Hélas, l’auberge éponyme où Georges Simenon est descendu et où son personnage, le commissaire Maigret, a loué des chambres, n’accueille plus de voyageurs. Le bâtiment abrite le siège d’une entreprise de télécommunication. Comme je déballe un sandwich, un employé franchit le portail, pilotant une énorme parabole sur un chariot de manutention. 

Sur quelques kilomètres, d’opulentes villas Belle-Epoque alternent avec des péniches sédentaires, ancrées pour longtemps dans l’ombrage frais des saules et des peupliers. Leurs propriétaires ont investi la berge en y déployant tables, chaises et parasols, voire, pour certains, un garage à porte déroulante ou une piscine en kit. Une collection de bibelots, un stand de musculation, un juke-box poussiéreux complètent cet attirail de campeur à l’année.

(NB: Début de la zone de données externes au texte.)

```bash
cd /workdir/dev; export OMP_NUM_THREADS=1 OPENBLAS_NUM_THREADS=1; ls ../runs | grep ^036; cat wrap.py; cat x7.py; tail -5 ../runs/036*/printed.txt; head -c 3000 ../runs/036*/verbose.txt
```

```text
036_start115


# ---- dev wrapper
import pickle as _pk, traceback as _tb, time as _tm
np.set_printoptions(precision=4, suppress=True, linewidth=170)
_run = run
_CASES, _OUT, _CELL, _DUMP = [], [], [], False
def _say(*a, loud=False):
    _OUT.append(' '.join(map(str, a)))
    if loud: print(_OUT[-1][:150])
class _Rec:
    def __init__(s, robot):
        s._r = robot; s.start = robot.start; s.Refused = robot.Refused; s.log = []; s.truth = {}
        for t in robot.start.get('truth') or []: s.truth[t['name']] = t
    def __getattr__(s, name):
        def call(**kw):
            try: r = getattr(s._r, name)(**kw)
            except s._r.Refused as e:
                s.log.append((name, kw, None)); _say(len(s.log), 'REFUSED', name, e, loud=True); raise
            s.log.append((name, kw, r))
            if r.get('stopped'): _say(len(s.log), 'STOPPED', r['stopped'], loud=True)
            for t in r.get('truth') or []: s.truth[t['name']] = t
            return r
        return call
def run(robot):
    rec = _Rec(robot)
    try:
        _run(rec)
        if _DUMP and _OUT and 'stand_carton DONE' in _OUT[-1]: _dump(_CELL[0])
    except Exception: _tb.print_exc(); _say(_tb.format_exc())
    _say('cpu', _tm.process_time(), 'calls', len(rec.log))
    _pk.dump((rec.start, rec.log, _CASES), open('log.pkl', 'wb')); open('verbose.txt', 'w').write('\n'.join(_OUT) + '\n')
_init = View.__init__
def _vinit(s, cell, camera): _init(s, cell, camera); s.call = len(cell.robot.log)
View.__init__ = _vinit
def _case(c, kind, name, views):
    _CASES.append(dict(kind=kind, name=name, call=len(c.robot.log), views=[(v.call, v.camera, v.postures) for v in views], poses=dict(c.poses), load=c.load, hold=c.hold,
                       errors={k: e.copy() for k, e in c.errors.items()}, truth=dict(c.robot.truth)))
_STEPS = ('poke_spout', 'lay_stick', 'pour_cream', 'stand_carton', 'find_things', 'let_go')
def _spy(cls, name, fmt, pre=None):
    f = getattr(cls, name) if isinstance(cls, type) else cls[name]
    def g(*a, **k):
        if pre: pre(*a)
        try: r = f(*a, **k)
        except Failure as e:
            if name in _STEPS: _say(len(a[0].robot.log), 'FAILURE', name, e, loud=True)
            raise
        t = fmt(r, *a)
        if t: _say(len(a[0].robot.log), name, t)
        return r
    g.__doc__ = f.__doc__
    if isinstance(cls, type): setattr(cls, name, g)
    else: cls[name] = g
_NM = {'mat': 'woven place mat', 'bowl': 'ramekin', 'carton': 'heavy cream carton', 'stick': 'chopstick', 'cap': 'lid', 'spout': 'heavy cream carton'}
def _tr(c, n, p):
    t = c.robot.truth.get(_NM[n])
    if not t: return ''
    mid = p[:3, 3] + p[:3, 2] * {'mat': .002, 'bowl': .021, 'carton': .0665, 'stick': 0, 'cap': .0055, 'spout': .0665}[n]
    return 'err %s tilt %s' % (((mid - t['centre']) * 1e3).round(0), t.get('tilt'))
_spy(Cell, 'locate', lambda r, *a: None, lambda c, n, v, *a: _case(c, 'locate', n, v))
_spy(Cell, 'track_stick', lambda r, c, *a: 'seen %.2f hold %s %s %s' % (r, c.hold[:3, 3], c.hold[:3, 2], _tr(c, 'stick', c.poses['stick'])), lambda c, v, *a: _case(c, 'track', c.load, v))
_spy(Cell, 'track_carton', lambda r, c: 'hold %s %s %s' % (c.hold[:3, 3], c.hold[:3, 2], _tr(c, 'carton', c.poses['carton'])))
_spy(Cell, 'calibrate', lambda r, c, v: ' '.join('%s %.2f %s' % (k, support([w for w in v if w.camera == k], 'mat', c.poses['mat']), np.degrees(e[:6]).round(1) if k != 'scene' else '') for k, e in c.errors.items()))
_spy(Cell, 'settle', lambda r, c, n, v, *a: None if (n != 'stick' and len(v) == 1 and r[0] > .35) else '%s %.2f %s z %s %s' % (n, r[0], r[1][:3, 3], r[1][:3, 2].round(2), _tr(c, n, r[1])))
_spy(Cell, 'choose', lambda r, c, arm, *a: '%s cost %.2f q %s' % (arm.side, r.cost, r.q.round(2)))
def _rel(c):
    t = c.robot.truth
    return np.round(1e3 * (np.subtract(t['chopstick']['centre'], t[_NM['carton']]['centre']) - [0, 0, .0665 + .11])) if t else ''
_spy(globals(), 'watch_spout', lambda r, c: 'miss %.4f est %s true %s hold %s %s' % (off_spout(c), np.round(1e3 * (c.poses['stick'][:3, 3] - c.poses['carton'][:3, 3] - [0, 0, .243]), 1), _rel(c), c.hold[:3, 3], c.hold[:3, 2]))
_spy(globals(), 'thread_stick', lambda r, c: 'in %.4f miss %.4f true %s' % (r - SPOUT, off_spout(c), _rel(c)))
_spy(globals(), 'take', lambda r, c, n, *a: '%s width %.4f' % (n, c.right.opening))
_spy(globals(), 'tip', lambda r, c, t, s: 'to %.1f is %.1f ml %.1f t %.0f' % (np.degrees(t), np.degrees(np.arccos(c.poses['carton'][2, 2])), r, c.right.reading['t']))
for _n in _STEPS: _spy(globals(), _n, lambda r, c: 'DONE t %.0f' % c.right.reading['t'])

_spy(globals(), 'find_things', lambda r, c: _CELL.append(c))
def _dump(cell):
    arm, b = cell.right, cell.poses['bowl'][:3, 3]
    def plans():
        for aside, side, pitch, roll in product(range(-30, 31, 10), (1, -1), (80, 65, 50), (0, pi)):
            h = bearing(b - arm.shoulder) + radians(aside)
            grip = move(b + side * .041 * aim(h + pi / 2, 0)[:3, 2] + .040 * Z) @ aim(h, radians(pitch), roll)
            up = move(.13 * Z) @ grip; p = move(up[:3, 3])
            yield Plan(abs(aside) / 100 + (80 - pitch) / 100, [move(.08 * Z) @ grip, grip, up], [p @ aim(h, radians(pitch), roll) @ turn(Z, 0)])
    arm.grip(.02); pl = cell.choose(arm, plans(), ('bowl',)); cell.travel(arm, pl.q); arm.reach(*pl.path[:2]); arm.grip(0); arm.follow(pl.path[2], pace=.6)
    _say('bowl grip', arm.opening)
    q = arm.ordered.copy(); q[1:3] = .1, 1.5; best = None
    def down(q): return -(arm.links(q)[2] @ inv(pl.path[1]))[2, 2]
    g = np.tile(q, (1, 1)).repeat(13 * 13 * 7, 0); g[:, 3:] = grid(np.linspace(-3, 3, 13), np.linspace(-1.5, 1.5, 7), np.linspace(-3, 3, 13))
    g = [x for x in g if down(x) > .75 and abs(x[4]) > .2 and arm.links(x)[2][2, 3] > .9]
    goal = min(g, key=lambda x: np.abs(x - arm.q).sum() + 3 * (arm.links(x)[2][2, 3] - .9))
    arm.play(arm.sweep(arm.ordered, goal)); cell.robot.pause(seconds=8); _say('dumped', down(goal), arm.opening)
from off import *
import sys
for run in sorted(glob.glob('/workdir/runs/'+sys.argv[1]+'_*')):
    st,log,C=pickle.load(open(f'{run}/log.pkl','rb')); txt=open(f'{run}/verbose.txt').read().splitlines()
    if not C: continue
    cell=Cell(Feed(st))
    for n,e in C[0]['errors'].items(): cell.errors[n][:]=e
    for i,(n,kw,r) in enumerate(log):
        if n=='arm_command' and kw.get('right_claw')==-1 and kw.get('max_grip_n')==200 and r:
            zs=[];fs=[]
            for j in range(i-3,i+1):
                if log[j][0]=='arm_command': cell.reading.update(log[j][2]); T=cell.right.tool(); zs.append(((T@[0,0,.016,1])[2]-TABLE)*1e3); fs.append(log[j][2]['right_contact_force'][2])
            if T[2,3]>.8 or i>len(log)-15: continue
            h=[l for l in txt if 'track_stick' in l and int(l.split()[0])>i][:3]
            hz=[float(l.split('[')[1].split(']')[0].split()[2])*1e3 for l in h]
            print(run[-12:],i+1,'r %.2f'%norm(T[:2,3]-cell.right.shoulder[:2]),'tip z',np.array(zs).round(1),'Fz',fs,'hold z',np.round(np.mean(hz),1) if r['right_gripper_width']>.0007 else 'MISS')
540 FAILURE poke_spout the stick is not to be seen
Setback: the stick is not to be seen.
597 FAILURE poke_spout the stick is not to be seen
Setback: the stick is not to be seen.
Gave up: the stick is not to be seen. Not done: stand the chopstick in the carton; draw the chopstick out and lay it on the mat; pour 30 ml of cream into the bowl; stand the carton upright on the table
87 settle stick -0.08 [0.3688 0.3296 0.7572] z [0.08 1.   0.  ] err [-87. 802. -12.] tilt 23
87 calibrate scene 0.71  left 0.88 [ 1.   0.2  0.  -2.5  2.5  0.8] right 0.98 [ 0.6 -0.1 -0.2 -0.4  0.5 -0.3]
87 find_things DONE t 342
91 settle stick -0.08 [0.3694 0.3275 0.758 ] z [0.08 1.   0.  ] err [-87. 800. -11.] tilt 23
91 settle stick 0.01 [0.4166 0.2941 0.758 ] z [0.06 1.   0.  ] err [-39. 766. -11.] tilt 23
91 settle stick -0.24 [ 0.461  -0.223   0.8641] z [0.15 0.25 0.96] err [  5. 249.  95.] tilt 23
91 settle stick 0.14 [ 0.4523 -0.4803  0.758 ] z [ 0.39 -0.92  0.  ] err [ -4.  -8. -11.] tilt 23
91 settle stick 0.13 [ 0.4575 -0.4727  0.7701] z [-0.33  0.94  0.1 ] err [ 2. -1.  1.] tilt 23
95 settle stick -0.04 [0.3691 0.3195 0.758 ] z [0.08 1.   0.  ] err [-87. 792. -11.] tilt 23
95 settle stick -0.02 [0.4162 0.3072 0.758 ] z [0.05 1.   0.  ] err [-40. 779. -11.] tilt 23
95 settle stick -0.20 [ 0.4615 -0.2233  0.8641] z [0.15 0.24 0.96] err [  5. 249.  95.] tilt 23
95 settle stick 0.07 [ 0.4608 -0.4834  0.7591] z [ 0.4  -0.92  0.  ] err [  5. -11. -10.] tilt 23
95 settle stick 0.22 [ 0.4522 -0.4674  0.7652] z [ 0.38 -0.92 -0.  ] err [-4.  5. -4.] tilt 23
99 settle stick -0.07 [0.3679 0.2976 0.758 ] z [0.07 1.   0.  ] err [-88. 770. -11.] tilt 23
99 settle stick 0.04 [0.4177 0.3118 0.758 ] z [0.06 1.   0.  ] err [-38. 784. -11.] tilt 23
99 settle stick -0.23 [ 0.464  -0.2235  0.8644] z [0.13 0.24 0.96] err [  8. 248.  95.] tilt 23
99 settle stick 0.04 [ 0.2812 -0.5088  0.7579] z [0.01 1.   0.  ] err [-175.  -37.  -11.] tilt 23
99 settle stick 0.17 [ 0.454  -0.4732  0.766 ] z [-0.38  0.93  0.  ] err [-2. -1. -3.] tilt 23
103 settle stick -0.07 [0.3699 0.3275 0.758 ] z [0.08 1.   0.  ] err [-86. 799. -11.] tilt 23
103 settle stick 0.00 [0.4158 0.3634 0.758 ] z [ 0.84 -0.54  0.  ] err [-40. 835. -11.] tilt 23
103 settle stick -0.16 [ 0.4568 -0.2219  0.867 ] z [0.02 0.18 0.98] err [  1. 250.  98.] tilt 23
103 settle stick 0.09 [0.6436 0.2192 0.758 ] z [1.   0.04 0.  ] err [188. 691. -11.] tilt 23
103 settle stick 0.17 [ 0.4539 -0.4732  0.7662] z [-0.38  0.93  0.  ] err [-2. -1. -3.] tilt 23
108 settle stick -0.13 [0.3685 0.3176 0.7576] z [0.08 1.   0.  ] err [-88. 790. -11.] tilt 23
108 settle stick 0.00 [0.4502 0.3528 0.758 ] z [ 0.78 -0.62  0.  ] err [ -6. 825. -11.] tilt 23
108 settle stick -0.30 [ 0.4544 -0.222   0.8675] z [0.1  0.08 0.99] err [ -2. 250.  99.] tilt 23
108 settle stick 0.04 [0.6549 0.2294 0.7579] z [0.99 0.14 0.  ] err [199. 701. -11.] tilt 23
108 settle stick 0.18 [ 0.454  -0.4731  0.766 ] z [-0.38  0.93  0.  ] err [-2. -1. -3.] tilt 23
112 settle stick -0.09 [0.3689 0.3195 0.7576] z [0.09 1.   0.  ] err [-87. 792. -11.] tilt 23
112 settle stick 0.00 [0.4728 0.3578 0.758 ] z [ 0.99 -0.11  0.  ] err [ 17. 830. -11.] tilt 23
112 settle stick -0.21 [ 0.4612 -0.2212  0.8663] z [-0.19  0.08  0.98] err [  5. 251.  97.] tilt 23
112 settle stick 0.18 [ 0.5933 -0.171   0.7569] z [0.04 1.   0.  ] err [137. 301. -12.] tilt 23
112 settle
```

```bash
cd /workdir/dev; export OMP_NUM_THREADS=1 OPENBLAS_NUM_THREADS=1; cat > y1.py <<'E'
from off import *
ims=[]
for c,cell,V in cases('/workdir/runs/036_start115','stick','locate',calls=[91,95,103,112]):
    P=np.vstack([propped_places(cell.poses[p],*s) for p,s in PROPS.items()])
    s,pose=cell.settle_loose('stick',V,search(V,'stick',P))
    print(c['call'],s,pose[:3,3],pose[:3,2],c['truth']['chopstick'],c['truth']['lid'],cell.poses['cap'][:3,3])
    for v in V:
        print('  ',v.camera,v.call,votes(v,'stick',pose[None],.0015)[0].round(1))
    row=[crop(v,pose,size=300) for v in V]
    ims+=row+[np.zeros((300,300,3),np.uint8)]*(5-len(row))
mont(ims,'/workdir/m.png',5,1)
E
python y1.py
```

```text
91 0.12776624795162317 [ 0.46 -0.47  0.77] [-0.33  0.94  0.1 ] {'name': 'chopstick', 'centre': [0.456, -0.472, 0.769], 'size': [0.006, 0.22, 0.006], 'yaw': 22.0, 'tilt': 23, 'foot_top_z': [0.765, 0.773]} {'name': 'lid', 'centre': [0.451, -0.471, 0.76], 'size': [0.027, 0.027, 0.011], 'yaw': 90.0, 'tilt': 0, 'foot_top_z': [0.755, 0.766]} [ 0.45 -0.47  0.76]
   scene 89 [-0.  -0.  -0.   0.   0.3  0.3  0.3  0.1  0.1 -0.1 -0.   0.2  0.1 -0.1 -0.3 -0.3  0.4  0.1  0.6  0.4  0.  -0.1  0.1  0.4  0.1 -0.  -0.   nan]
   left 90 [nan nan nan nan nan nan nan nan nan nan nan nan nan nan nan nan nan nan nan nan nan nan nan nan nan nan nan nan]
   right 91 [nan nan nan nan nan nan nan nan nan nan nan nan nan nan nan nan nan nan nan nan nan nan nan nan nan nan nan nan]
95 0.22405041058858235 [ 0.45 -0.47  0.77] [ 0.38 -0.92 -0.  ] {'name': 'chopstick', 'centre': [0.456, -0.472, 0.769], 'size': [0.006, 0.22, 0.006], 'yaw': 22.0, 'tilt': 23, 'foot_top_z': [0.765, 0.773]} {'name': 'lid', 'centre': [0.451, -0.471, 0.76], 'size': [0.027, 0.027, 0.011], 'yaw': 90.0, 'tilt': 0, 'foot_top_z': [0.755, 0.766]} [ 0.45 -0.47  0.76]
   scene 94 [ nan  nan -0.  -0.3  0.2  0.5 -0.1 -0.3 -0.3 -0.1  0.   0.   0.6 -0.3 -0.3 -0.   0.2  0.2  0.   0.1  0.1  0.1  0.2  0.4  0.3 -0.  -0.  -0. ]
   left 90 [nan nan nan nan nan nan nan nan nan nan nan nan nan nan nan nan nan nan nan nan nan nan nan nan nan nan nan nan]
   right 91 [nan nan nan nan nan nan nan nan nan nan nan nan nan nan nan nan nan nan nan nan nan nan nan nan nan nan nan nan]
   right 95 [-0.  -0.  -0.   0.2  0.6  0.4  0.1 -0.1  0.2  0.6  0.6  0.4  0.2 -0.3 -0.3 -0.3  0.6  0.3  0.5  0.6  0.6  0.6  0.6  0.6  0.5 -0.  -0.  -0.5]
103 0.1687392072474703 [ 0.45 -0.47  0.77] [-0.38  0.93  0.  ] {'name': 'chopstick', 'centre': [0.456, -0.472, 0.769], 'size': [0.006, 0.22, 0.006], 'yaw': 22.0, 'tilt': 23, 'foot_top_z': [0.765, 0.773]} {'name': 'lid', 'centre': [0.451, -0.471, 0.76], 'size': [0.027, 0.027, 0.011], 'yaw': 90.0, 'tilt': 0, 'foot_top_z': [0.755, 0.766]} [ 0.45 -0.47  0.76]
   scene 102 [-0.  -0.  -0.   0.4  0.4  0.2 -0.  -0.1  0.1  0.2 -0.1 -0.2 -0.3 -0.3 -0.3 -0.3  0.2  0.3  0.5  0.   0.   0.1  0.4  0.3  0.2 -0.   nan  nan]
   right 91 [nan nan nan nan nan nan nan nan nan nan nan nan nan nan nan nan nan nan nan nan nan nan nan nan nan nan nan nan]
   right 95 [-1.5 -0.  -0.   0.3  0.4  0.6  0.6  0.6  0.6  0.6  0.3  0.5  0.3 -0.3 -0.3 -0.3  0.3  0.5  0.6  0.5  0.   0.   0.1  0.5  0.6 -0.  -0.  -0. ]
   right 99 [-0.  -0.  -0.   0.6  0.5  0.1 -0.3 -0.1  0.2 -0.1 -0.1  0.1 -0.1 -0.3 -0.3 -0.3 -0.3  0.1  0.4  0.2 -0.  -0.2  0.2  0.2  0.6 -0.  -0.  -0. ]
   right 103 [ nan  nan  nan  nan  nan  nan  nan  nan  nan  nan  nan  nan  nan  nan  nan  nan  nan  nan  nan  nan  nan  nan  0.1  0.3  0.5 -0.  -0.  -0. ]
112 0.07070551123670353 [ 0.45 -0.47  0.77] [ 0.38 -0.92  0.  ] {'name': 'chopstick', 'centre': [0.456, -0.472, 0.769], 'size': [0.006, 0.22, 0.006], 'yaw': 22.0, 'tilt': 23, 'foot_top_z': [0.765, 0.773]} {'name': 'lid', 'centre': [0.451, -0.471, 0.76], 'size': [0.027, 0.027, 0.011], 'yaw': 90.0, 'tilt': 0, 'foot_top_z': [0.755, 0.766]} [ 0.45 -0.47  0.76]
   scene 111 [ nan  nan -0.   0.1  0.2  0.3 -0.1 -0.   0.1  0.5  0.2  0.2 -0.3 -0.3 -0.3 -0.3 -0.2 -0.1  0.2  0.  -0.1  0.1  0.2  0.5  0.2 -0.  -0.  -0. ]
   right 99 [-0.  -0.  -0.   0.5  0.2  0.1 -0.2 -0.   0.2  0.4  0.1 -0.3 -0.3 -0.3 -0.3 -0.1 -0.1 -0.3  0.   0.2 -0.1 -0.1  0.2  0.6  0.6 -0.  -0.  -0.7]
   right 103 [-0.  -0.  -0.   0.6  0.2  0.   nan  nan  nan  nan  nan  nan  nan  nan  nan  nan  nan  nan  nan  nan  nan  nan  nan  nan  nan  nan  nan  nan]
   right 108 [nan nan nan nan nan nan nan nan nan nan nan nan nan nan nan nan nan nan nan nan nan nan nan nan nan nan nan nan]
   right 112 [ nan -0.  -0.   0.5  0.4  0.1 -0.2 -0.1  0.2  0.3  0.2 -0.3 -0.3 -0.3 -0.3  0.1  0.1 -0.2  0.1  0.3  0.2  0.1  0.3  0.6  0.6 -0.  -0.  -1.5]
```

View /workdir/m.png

Je comptais me rafraîchir à la guinguette des Rapetou – là encore, le nom m’intriguait -, mais ce restaurant-brocante a baissé le rideau. Dommage, c’était le seul ravitaillement possible avant de traverser la grande forêt qui s’étend des bords de Seine jusqu’à Savigny-le-Temple.

Tant pis, il faut avancer. Ce fond d’eau dans ma gourde, j’en savoure chaque gorgée, assis sur un banc face au fleuve. Ma carte ignore ce petit coin d’éden où les pêcheurs se postent la nuit, à l’affût des poissons de vase.